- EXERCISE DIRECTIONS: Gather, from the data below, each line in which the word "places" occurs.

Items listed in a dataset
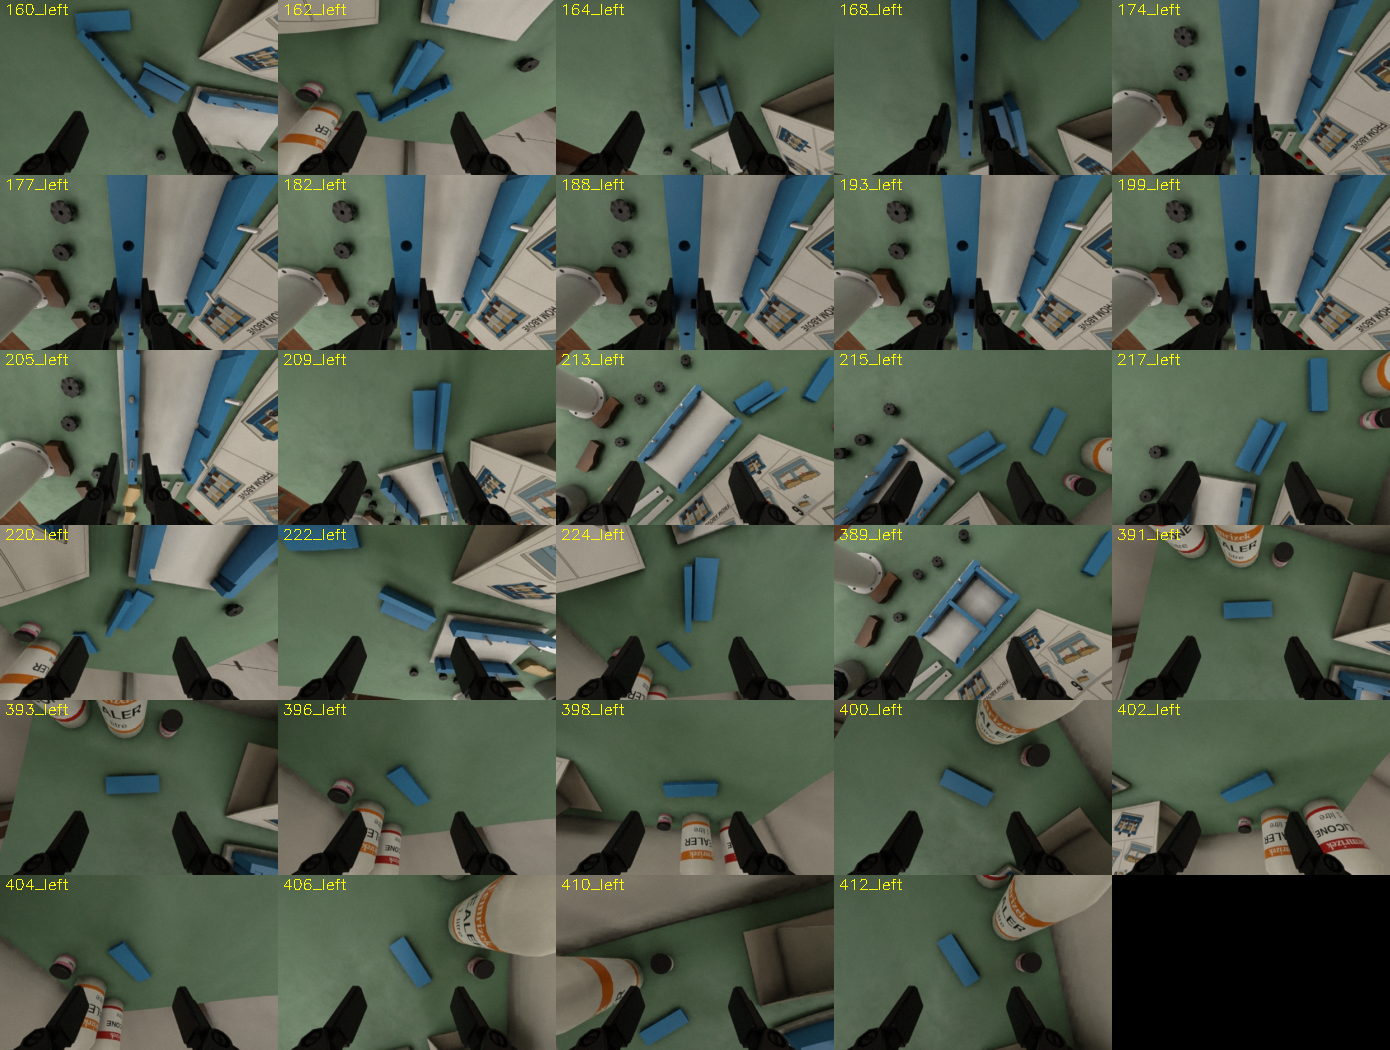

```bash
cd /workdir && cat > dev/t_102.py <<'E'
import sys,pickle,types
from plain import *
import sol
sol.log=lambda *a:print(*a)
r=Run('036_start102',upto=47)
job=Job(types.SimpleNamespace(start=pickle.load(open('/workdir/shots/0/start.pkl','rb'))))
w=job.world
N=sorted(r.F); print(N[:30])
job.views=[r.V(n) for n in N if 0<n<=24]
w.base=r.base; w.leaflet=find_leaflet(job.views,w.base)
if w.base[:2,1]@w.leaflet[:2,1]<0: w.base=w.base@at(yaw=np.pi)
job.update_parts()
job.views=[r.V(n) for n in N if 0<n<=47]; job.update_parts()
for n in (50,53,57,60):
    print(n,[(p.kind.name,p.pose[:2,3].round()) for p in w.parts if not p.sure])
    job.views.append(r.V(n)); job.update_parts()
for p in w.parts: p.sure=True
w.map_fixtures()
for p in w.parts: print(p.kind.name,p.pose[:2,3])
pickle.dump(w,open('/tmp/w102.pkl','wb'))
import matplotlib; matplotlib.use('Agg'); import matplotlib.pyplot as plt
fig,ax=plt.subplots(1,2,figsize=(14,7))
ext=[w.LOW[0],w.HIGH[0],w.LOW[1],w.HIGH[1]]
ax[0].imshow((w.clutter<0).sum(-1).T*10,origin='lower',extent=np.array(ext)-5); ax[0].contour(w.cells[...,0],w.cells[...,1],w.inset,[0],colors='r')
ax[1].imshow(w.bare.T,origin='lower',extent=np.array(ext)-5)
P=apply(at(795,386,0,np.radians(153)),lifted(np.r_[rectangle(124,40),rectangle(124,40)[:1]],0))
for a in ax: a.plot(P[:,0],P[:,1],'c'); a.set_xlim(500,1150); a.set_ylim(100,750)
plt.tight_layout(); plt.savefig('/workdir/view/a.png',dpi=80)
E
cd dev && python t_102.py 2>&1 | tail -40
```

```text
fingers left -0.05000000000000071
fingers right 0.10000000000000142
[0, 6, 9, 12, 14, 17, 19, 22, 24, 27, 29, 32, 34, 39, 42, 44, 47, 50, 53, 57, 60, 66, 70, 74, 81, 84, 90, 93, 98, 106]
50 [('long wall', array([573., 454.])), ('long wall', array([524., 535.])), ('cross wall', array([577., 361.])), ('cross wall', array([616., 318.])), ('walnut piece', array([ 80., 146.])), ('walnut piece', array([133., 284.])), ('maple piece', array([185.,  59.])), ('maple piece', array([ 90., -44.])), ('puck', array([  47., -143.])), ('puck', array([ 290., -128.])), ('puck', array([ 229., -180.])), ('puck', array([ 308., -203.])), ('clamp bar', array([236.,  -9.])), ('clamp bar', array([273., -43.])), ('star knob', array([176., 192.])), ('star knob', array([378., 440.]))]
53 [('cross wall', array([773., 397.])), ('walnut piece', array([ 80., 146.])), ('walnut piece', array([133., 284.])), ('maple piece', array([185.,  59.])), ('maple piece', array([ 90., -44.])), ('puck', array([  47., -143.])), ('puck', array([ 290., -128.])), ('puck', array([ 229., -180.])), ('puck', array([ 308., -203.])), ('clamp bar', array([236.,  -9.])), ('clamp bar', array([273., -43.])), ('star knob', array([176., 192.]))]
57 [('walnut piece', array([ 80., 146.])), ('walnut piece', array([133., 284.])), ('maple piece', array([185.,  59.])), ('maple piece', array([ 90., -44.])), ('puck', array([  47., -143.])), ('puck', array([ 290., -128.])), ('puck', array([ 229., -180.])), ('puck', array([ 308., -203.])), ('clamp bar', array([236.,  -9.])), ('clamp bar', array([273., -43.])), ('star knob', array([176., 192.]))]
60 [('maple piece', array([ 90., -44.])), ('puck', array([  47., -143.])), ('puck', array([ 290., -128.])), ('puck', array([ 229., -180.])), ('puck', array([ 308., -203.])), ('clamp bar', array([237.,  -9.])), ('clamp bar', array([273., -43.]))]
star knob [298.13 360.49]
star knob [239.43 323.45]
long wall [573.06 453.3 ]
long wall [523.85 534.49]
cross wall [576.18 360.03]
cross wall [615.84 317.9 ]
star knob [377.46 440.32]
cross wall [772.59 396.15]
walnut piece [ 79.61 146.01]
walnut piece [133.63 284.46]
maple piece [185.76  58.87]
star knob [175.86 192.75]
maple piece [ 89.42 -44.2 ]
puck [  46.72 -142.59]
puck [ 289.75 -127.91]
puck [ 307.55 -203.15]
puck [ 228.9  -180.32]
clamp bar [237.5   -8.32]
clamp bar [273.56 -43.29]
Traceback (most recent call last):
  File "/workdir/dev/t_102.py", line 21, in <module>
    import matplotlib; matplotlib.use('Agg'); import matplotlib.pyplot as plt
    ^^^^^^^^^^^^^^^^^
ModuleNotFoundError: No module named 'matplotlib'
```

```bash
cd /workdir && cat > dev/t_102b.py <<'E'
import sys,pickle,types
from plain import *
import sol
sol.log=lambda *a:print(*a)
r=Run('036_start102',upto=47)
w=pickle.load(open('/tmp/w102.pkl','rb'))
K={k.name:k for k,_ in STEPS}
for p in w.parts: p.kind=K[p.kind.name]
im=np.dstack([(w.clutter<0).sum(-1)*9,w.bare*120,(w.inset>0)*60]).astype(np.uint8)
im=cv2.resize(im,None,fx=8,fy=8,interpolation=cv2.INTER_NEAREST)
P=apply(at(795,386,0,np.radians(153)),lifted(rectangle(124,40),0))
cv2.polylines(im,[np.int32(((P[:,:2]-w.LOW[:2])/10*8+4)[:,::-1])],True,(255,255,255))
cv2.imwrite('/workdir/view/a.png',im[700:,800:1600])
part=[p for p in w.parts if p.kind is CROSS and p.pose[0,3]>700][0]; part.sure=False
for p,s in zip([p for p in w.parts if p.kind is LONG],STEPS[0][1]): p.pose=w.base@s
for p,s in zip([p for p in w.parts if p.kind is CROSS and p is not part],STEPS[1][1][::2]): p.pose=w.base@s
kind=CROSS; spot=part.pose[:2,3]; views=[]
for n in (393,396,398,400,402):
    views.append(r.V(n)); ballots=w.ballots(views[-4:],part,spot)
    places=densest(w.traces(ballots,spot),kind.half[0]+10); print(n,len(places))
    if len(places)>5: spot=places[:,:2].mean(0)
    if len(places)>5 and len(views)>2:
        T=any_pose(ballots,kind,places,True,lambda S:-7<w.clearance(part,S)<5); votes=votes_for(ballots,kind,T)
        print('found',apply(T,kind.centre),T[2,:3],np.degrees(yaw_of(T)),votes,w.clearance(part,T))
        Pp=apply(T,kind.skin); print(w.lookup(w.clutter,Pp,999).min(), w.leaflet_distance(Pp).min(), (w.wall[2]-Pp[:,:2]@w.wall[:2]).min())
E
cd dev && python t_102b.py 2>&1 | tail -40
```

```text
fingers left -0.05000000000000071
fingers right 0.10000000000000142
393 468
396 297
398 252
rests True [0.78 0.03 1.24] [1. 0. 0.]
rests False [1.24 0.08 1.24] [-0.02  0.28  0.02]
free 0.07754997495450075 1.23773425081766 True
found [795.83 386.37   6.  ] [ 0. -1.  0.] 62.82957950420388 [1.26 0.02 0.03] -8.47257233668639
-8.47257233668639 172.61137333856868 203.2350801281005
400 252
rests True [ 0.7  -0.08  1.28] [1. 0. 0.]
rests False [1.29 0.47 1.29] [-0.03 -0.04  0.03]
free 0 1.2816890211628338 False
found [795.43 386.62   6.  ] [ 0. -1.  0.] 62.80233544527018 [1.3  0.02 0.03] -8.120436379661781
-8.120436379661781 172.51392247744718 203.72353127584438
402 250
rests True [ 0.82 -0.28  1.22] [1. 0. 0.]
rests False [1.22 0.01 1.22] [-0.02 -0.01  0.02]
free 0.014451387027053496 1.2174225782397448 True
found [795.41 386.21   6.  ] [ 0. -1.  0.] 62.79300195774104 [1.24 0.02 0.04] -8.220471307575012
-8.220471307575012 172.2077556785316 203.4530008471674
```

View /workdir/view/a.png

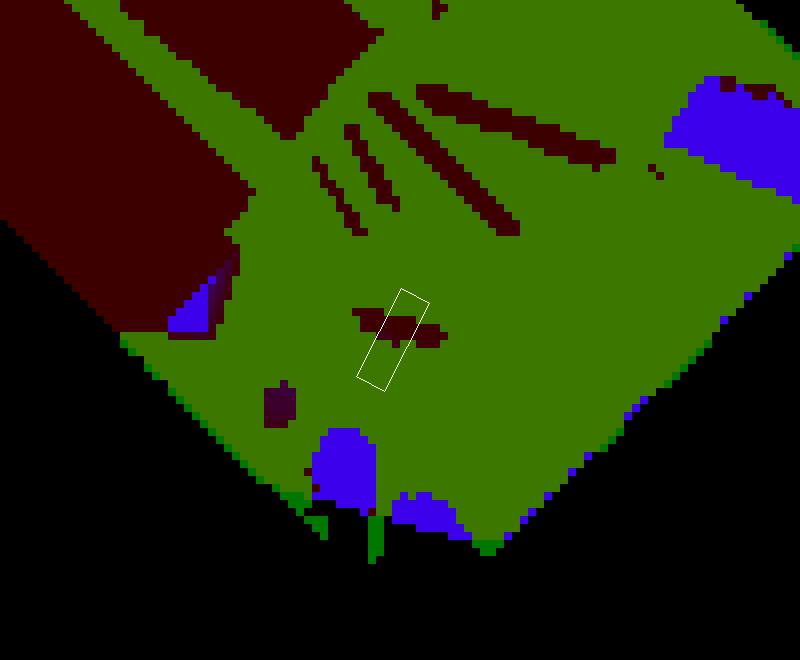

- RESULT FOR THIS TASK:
    places=densest(w.traces(ballots,spot),kind.half[0]+10); print(n,len(places))
    if len(places)>5: spot=places[:,:2].mean(0)
    if len(places)>5 and len(views)>2:
        T=any_pose(ballots,kind,places,True,lambda S:-7<w.clearance(part,S)<5); votes=votes_for(ballots,kind,T)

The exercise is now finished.